Five and 15-minute Bitcoin (CRYPTO: BTC) prediction market contracts are attracting roughly $70 million in daily trading volume across Polymarket and Kalshi as retail traders use AI chatbots to scrape price data and generate odds for ultra-short-term bets.
The AI Trading Strategy
The Financial Times reported on Friday that Max Wojcik, a 29-year-old engineer, feeds weeks of Bitcoin price data into three AI chatbots—Claude, Gemini and ChatGPT.
He has the chatbots analyze the data together and calculate his probability of winning before he places any five-minute trades.
“Claude is my major brain right now, but I’m still manually placing the trades,” Wojcik said.
The engineer claims to have doubled his money over the past two months using this AI-assisted approach.
Traders flocking to short-term crypto forwards on Kalshi and Polymarket are presented with dashboards showing real-time prices fluctuating around a “price to beat” as a clock counts down toward the end of the contract.
The $70M Daily Volume Surge
Both platforms began offering 15-minute “up-down” bets on Bitcoin, Ethereum (CRYPTO: ETH), Solana (CRYPTO: SOL) and XRP (CRYPTO: XRP) late last year.
Polymarket has since added five-minute bets on the same tokens.
These contracts now represent more than half of all crypto trading on both markets. Their growth has created new inefficiencies that sophisticated traders have jumped on, according to Amir Hajian, a researcher at crypto market-maker Keyrock.
“Let’s just call it what it is: these instruments are pure speculation,” Hajian said, noting that ultra-short-duration options were proving particularly popular with retail traders.
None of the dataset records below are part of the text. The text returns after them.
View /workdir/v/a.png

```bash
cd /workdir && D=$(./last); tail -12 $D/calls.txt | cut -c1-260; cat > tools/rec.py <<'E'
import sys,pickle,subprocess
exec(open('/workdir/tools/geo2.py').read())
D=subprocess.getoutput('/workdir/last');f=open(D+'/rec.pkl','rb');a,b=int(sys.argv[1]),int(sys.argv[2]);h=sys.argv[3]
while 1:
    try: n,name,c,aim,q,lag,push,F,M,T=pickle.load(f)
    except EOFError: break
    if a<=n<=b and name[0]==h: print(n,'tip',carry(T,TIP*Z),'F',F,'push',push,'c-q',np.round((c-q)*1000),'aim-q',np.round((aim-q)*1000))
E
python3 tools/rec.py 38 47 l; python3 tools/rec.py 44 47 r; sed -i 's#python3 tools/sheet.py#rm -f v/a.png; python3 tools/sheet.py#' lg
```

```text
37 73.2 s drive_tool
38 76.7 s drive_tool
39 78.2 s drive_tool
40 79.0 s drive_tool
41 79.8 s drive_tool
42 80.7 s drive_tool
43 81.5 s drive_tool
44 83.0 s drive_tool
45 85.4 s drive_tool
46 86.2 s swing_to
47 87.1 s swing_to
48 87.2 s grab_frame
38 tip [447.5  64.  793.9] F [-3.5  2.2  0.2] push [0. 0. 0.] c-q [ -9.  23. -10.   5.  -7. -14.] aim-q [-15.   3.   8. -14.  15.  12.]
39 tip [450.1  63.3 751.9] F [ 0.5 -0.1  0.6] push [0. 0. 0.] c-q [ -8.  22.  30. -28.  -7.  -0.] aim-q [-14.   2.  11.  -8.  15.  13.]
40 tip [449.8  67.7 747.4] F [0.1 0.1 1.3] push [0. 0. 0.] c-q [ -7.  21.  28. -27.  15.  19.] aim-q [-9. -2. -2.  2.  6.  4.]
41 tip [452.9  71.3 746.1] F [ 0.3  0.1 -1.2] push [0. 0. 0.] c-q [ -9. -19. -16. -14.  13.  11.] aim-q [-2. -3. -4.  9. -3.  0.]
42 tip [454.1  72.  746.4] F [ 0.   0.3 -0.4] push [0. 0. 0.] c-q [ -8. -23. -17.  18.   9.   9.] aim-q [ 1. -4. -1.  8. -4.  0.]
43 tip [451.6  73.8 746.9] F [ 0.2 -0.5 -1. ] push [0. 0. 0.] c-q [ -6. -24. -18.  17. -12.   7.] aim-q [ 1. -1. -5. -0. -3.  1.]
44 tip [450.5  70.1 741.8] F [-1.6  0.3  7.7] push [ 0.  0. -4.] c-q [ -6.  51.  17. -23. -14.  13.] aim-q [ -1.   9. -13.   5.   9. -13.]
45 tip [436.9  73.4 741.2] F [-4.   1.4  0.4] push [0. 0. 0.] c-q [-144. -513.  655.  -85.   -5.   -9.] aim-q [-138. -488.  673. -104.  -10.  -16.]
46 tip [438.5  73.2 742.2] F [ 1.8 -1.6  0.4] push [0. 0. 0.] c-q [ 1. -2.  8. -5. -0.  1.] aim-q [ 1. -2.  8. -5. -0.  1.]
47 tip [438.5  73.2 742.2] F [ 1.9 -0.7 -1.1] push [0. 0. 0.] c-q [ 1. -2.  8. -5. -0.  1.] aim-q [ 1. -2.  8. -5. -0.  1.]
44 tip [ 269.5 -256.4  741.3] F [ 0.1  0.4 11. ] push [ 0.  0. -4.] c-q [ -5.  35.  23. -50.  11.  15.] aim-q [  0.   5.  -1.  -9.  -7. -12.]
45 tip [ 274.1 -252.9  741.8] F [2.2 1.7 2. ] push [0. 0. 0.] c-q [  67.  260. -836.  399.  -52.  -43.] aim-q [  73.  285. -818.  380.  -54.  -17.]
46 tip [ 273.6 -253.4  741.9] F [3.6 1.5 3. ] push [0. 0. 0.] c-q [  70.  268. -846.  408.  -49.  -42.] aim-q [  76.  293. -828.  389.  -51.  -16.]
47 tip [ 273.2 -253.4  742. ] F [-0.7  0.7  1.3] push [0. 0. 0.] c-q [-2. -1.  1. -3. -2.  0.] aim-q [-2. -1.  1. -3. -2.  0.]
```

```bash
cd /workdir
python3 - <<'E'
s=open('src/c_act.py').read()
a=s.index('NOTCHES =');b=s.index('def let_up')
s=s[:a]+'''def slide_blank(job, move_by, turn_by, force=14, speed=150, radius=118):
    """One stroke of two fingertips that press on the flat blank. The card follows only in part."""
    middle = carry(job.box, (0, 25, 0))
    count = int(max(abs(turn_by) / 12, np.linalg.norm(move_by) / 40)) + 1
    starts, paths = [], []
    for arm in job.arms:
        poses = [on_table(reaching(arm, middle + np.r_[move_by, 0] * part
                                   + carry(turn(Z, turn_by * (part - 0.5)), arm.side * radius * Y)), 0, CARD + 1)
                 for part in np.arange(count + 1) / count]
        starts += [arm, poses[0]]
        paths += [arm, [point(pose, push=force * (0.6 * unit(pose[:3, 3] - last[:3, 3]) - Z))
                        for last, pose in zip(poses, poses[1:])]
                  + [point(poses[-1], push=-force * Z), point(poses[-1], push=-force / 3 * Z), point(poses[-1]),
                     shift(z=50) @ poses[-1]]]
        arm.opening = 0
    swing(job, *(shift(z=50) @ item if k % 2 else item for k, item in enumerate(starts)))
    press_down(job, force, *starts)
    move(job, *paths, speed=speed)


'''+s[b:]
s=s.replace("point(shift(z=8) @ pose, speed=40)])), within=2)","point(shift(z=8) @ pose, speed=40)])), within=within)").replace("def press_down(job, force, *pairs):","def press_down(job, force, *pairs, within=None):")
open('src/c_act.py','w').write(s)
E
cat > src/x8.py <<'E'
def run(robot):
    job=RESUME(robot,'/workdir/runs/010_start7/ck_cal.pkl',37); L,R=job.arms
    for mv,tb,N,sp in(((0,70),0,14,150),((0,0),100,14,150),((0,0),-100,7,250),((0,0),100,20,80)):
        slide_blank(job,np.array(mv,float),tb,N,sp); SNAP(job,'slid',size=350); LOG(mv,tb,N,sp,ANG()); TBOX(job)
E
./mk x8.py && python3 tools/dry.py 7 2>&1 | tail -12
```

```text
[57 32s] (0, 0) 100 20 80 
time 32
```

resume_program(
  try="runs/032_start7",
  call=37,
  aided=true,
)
The High-Frequency Trading Angle
Latency arbitrage had been “rampant” on 15-minute markets before Polymarket introduced a fee last month, Hajian said.
Sophisticated traders can take advantage of the tiny amounts of time it takes price signals from one exchange to reach another, in this case between Polymarket and crypto exchange Binance.
Large trading firms have continued to target “microstructure inefficiencies” between Polymarket and other exchanges, particularly in five-minute markets.
Unlike Kalshi, Polymarket does not charge fees on most contracts but added per-trade fees to its 15-minute crypto bets in January.
The company has since announced an expansion of fees of up to 1.56% to all crypto contracts to deter bot-driven arbitrage trading.
The Regulatory View
CFTC Chair Mike Selig has repeatedly voiced his support for prediction markets, saying last month that event contracts allow investors to hedge risk and manage their wider portfolios.
“Prediction market platforms have managed to take a speculative asset and inject even more mania into its trading,” said Amanda Fischer, policy director at investor advocacy group Better Markets and former chief of staff at the SEC.
The Mainstream Adoption
Nasdaq this week filed proposals with U.S. regulators to introduce binary “yes-no” options on whether the tech-heavy Nasdaq 100 index will trade “at, above or below” a predetermined price.
If approved, Nasdaq’s first “outcome-related options” will expire over a few days, with the exchange potentially considering “zero-day” alternatives with maturity of 24 hours or less.